A dysfunctional emotional and behavioral defense system. When a society is emotionally dishonest, the people of that society are set up to be emotionally dysfunctional. In this society being emotional is described as falling apart, losing it, going to pieces, coming unglued, etc. (Other cultures give more permission to be emotional but then the emotions are usually expressed in ways that are out of balance to the extreme of letting the emotions control. The goal is balance between emotional and mental - between the intuitive and the rational.)

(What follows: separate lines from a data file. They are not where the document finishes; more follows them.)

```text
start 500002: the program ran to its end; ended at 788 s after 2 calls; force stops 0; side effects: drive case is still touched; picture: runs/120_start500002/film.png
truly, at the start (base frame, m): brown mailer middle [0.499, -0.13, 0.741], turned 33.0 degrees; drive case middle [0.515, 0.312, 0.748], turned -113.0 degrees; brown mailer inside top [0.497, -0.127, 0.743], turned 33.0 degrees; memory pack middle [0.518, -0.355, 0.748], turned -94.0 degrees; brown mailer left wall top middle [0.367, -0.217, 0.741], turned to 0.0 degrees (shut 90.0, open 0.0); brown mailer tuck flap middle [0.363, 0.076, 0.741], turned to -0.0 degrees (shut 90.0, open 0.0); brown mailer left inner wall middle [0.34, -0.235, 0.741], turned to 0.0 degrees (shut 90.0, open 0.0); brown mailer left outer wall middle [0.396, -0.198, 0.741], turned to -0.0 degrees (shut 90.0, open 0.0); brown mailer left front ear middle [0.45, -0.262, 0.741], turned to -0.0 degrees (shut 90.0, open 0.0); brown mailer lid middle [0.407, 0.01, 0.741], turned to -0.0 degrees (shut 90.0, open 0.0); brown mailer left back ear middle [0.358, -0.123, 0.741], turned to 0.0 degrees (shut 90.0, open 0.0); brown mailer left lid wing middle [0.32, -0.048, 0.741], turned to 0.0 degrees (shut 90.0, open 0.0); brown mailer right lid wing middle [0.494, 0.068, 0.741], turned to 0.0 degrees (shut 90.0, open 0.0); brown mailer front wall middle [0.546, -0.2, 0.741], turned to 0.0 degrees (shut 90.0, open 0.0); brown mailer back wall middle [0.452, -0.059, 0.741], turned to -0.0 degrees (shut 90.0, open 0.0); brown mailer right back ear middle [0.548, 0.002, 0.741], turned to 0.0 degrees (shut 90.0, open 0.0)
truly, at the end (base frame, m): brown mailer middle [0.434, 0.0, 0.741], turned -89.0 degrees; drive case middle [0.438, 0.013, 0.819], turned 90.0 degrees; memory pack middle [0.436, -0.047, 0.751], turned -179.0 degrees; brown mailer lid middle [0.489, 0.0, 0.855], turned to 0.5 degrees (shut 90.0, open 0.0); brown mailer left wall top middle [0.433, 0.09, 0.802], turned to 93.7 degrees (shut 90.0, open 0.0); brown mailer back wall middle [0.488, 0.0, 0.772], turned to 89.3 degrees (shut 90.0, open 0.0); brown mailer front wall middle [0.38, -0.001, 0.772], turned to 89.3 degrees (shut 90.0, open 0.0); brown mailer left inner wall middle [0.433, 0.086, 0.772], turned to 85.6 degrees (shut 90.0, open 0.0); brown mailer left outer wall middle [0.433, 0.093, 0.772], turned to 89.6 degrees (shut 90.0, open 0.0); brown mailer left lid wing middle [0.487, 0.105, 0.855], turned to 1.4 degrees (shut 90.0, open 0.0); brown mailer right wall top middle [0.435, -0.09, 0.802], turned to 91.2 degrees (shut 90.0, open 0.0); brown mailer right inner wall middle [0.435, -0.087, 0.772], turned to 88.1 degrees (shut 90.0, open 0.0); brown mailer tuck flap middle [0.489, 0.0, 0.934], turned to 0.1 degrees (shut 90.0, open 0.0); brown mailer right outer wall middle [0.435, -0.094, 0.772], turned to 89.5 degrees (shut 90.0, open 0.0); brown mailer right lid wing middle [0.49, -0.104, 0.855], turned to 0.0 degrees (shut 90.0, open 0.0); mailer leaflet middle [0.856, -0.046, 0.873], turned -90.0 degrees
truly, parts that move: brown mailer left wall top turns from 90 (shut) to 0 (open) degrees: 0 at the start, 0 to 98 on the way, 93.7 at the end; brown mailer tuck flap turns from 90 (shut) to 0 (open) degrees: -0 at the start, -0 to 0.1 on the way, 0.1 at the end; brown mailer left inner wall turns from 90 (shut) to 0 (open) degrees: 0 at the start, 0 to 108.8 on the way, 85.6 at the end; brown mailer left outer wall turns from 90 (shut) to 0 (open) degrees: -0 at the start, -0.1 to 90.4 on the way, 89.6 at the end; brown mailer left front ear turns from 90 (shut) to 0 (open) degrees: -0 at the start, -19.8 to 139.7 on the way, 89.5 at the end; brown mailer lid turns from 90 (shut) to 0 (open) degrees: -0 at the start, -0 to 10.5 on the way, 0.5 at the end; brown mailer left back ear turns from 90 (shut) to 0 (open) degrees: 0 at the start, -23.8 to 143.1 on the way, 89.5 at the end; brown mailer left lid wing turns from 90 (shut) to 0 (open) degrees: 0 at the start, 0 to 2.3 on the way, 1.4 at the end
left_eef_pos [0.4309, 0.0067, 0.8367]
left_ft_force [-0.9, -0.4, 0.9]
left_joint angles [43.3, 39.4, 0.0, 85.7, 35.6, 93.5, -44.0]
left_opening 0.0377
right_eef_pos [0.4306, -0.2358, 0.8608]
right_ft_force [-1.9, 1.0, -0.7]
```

Traditionally in this society men have been taught that anger is the only acceptable emotion for a man to express, while women are taught that it is not acceptable for them to be angry. If it is not ok to own all of our emotions then we can not know who we are as emotional beings. [Also traditionally, women are taught to be codependent - take their self-definition (including their names) and self-worth - from their relationships with men, while men are taught to be codependent on their work/career/ability to produce, and from their presumed superiority to women.]


Codependency is:

A disease of lost self. If we are not validated and affirmed for who we are in childhood then we don't believe we are worthy or lovable. Often we got validated and affirmed by one parent and put down by the other. When the parent who is "loving" does not protect us - or themselves - from the parent that is abusive, it is a betrayal that sets us up to have low self esteem because the affirmation we received was invalidated right in our own homes.

And being affirmed for being who we are is very different than being affirmed for who our parents wanted us to be - if they could not see themselves clearly then they sure could not see us clearly. In order to survive, children adapt whatever behavior will work best in helping them get their survival needs met. We then grow up to be adults who don't know our self and keep dancing the dance we learned as children.